Left: Skin cells – dermal fibroblasts – spreading in a 3D collagen matrix. Image by Claudia Navarro-Requena

“So far, the application of these therapies is hampered by high costs, a lack of standardization, no scalable processes, and storage and regulatory issues – as well as a lack of real evidence that they work,” explains Oscar Castaño, senior researcher in the IBEC group and assistant professor at the UB. “To address this, we suggest concentrating on biomaterials that can act as platforms to generate stimuli that can promote the type of cell activity that encourages skin regeneration.”

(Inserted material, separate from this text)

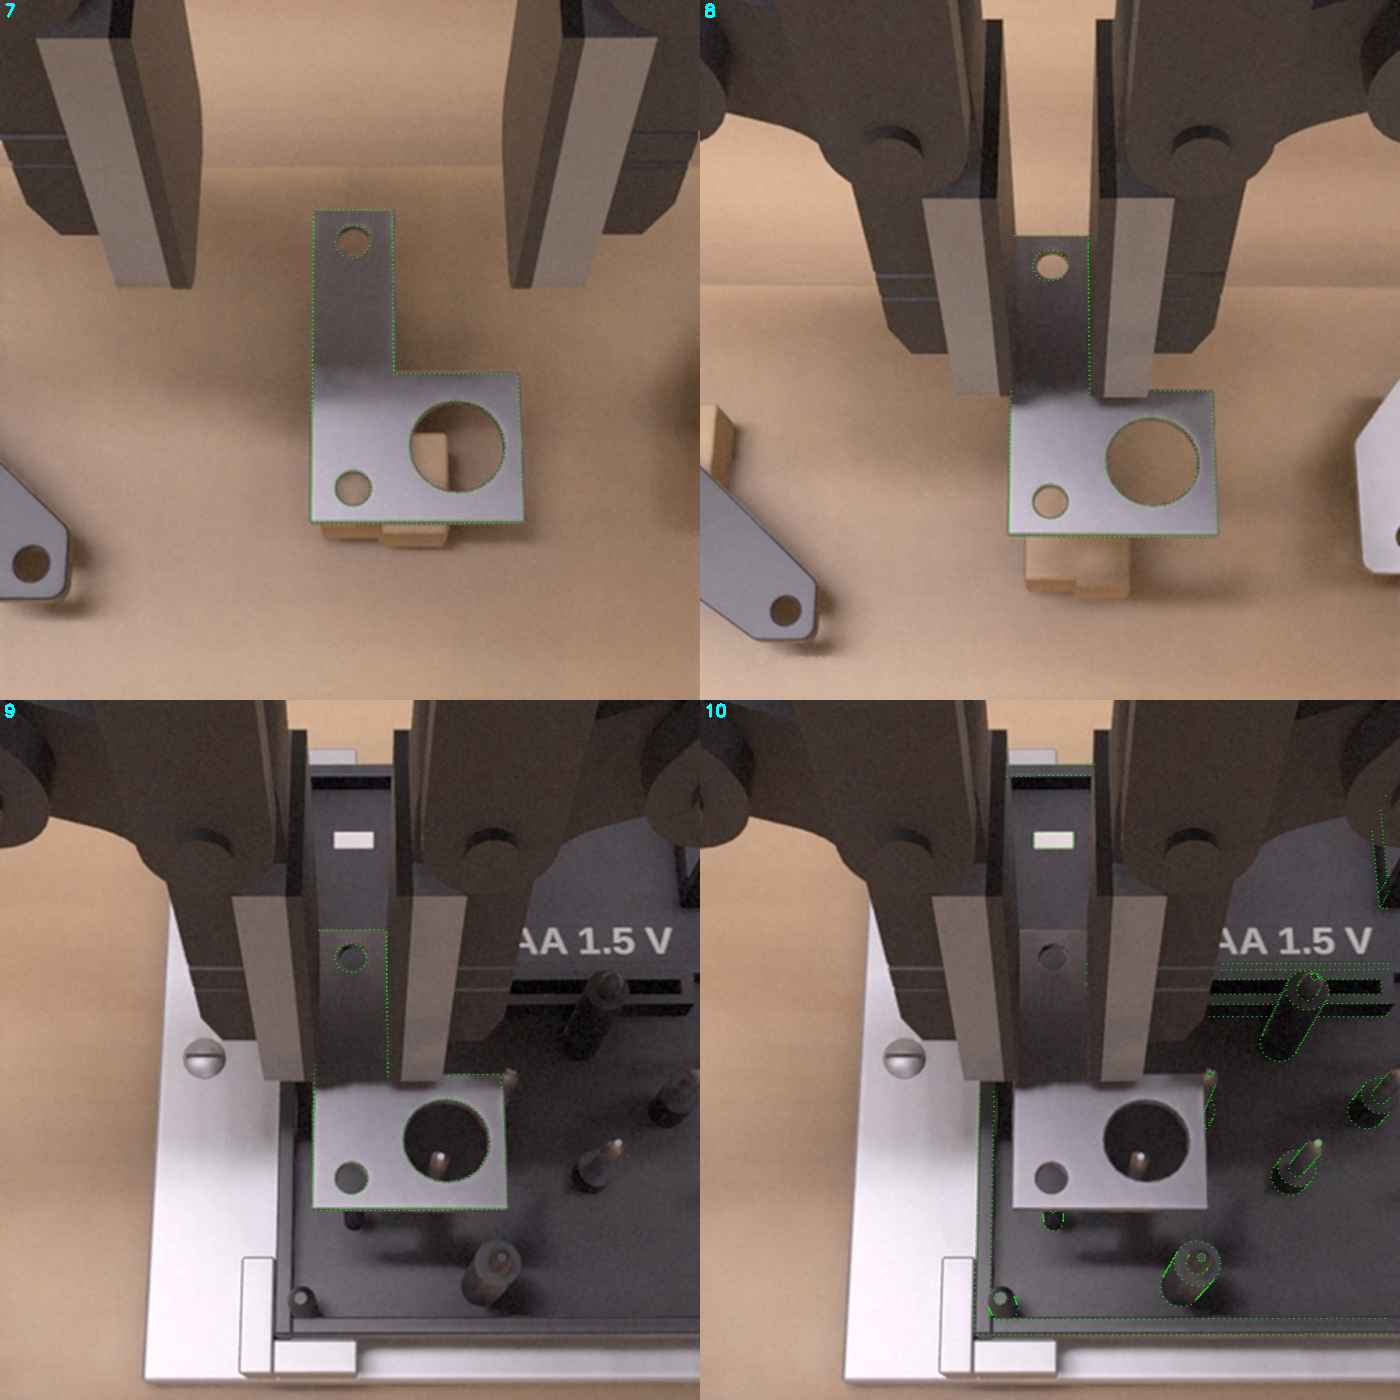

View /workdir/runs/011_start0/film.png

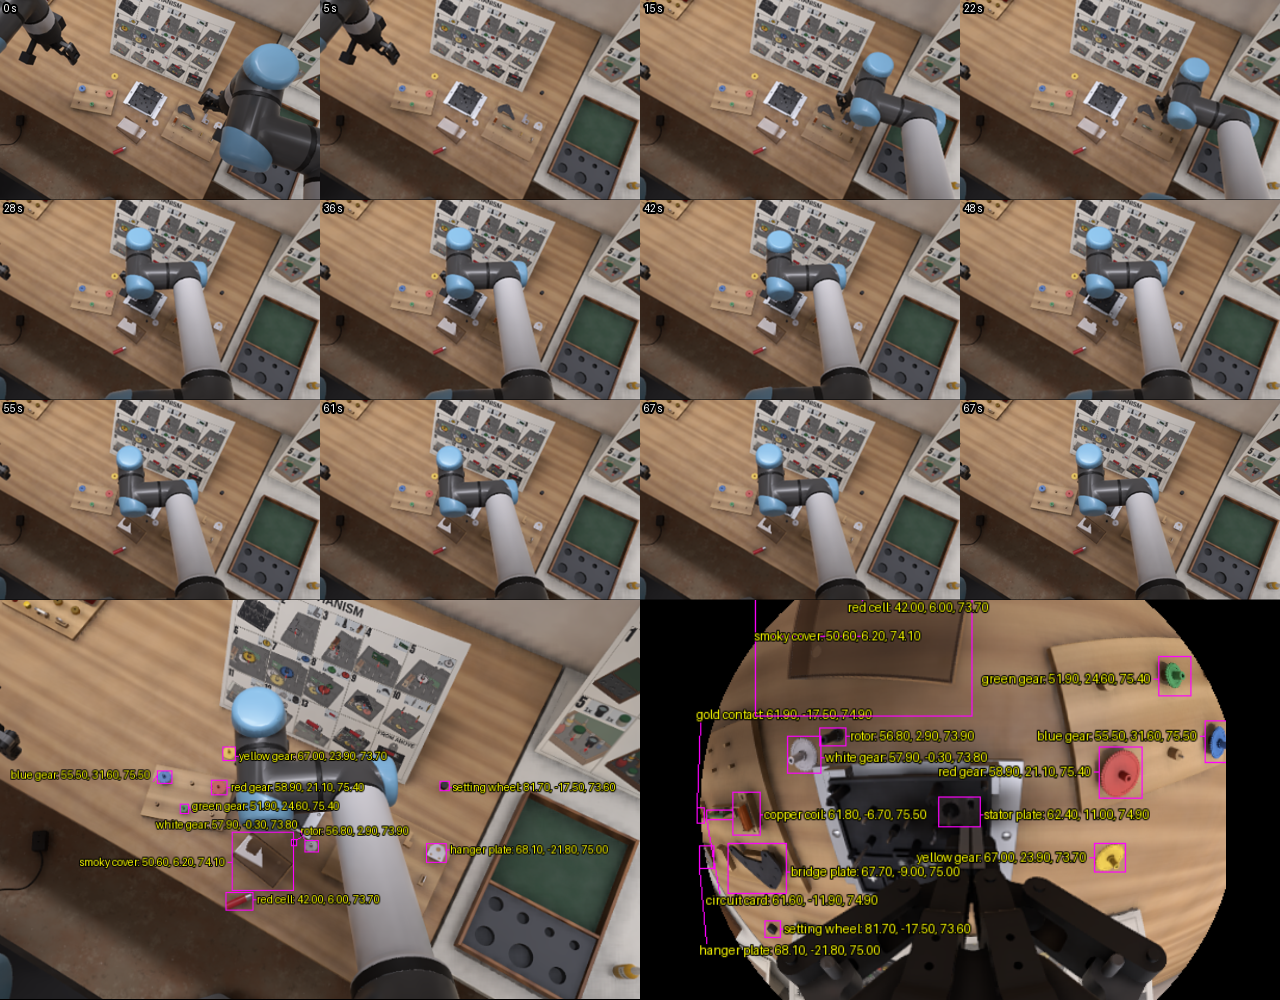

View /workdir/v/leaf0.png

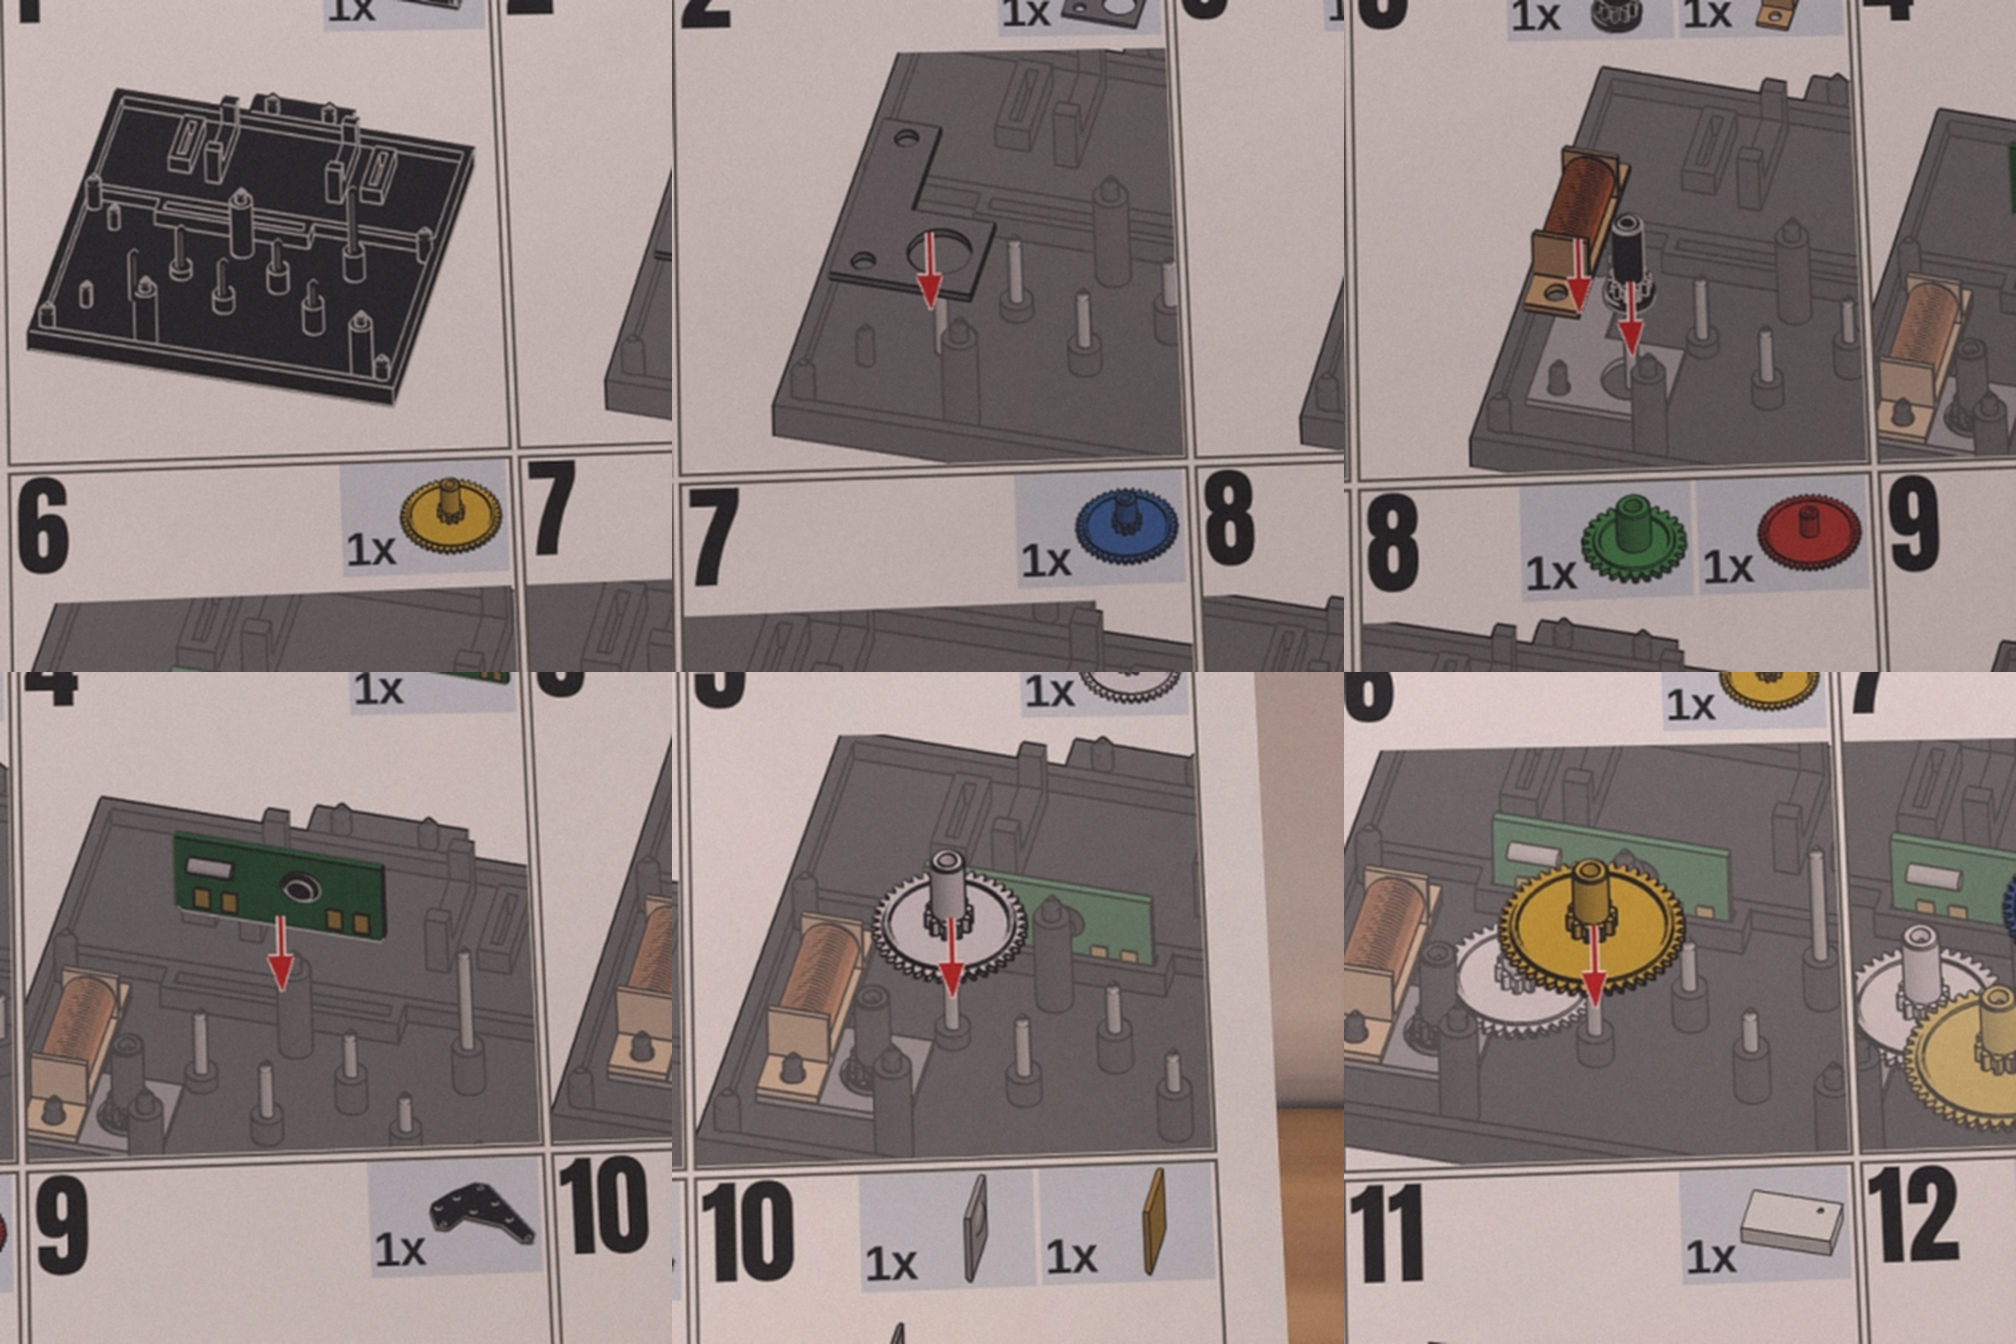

This strategy of tissue regeneration in situ uses the body’s own capacity for regeneration by mobilizing host endogenous stem cells or tissue-specific progenitor cells to the wound site to promote repair and regeneration. “The aim would be to create instructive microenvironments that combine biomaterial supports with the many different signal cues that happen in wound healing,” says Oscar. “They’d regulate the spatio-temporal delivery of the proper signalling based on the biological mechanisms of the various events that occur.”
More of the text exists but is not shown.